Default Introducing wicked

Presenting wicked network configuration
=======================================

This is the first public release of wicked, an experimental framework
for network configuration.

You may ask, don't we have enough of those already? Don't we have
NetworkManager, connman, netcf, and a few more?

The point I started from was the desire to unify what is usually provided
through the traditional ifup script kudzu, with some of the more desktop
oriented services provided by facilities like NetworkManager.

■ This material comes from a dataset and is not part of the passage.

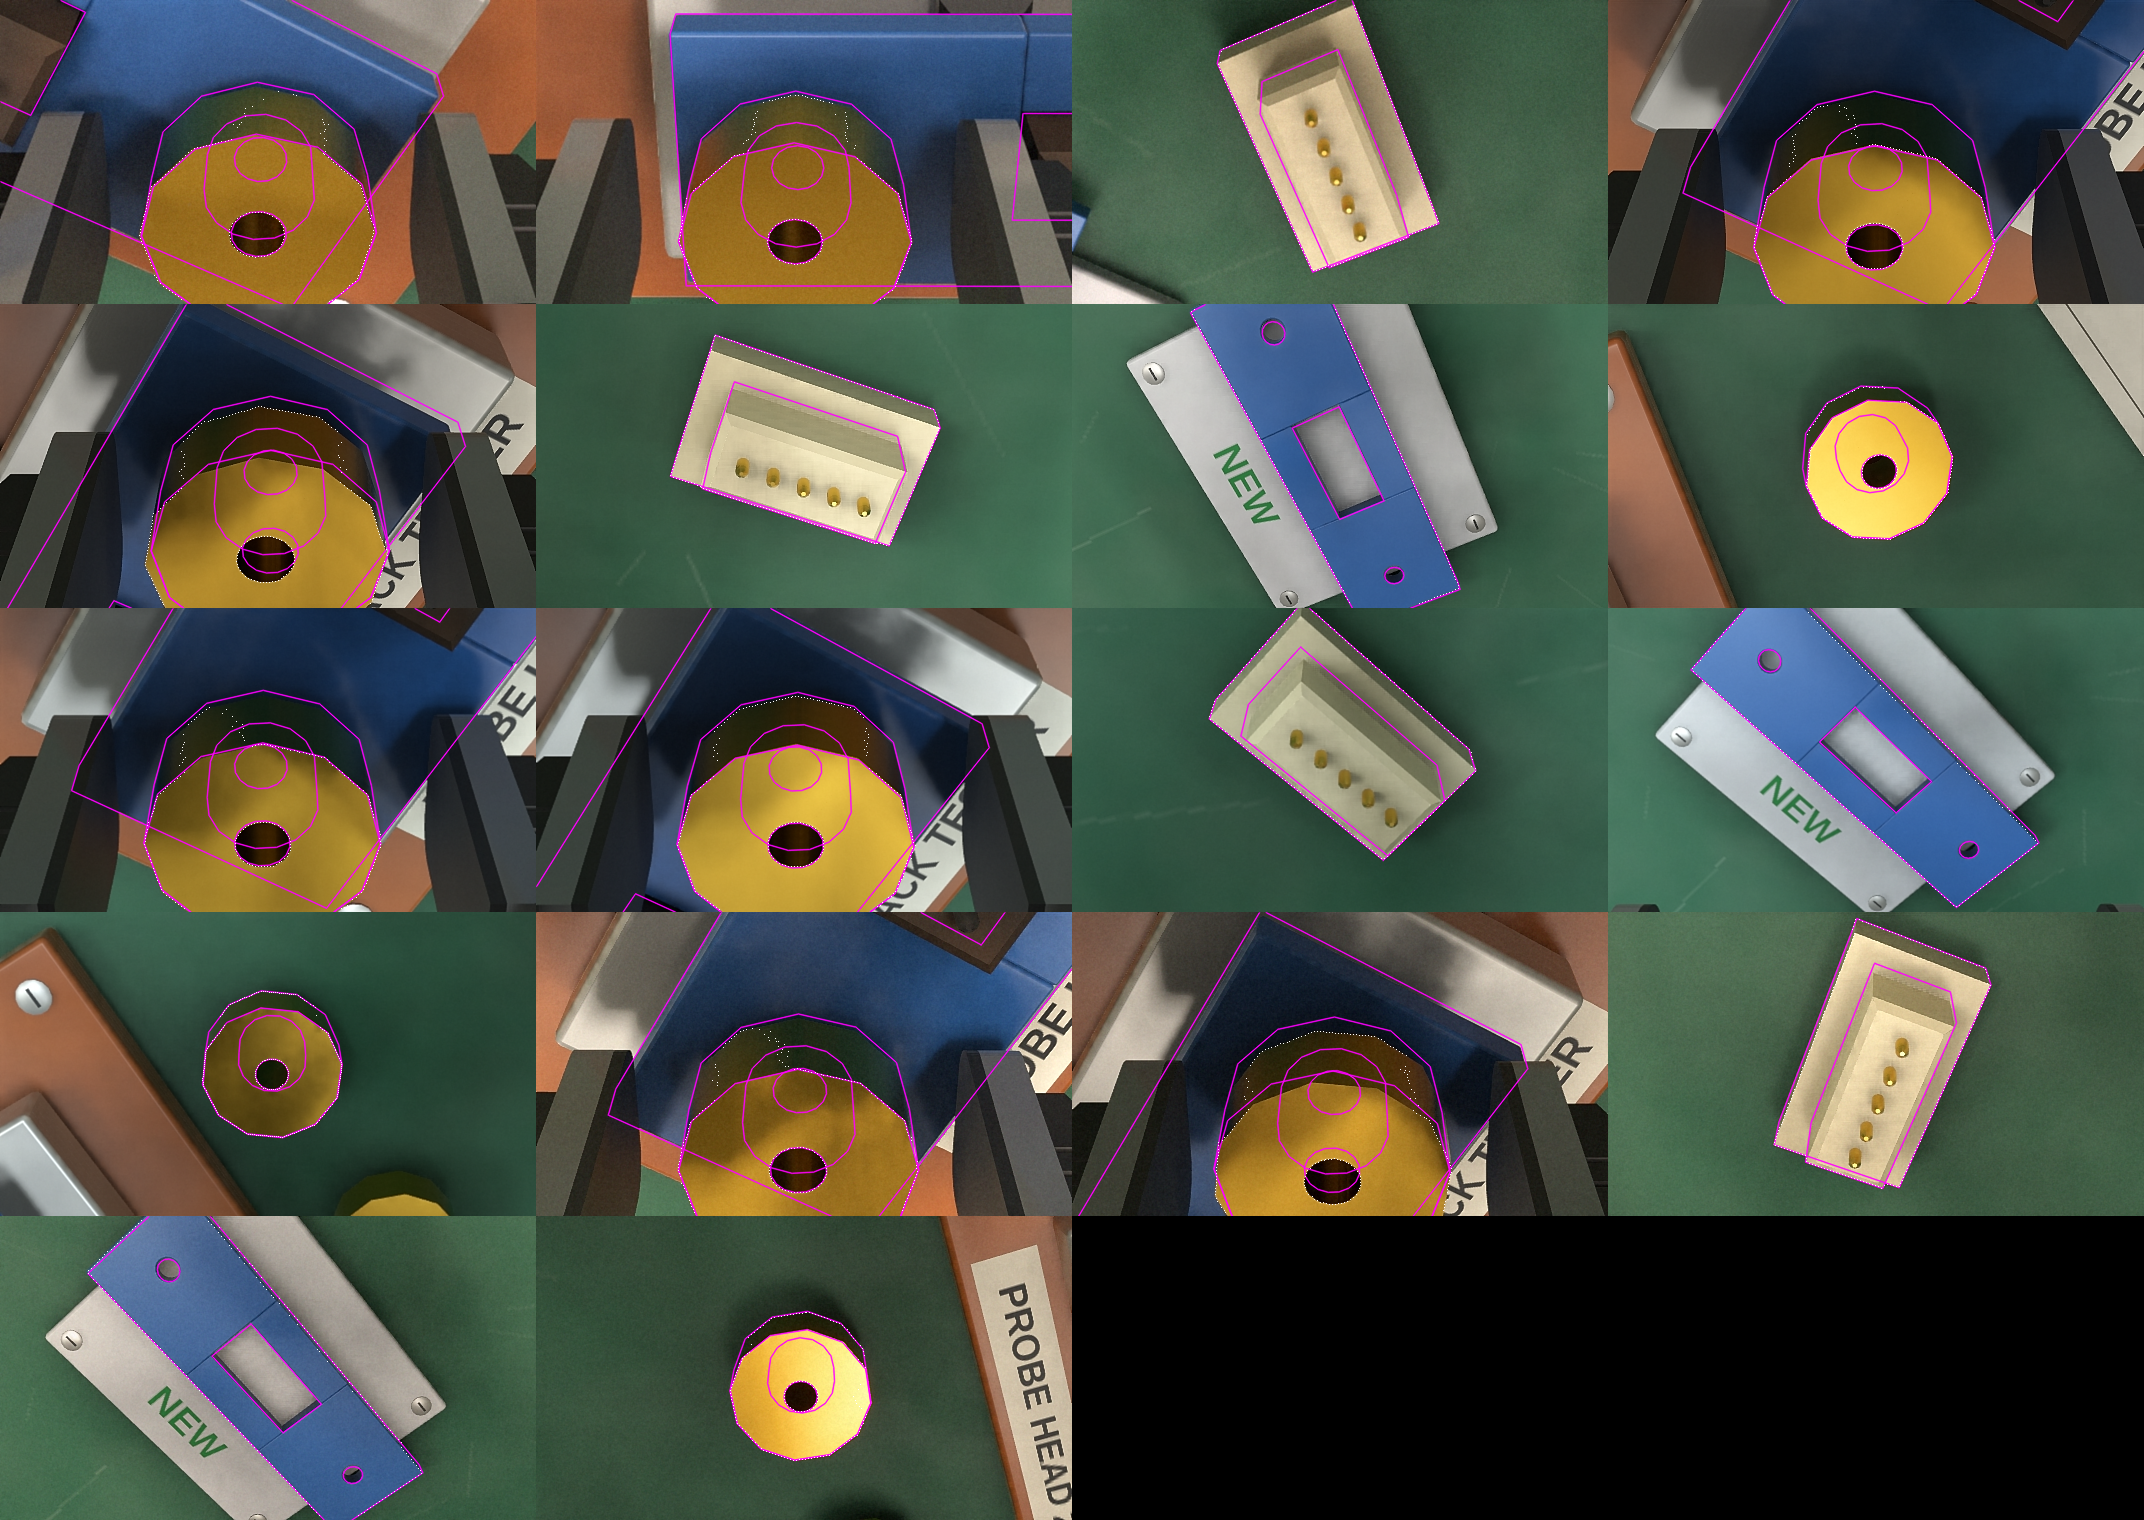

I also
wanted to move towards a more powerful set of functionality written in
C, which is able to subsume functionality provided by ifconfig, ip(8),
brctl, vconfig, ethtool, etc, and be able to drive these through an
extensible XML representation of the network configuration.

Kind of the Grand Unified Theory of network configuration :-)

Right now, this implementation uses a daemon service and a command
line utility. These two communicate securely via a local UNIX socket,
allowing the server to validate the client's user id.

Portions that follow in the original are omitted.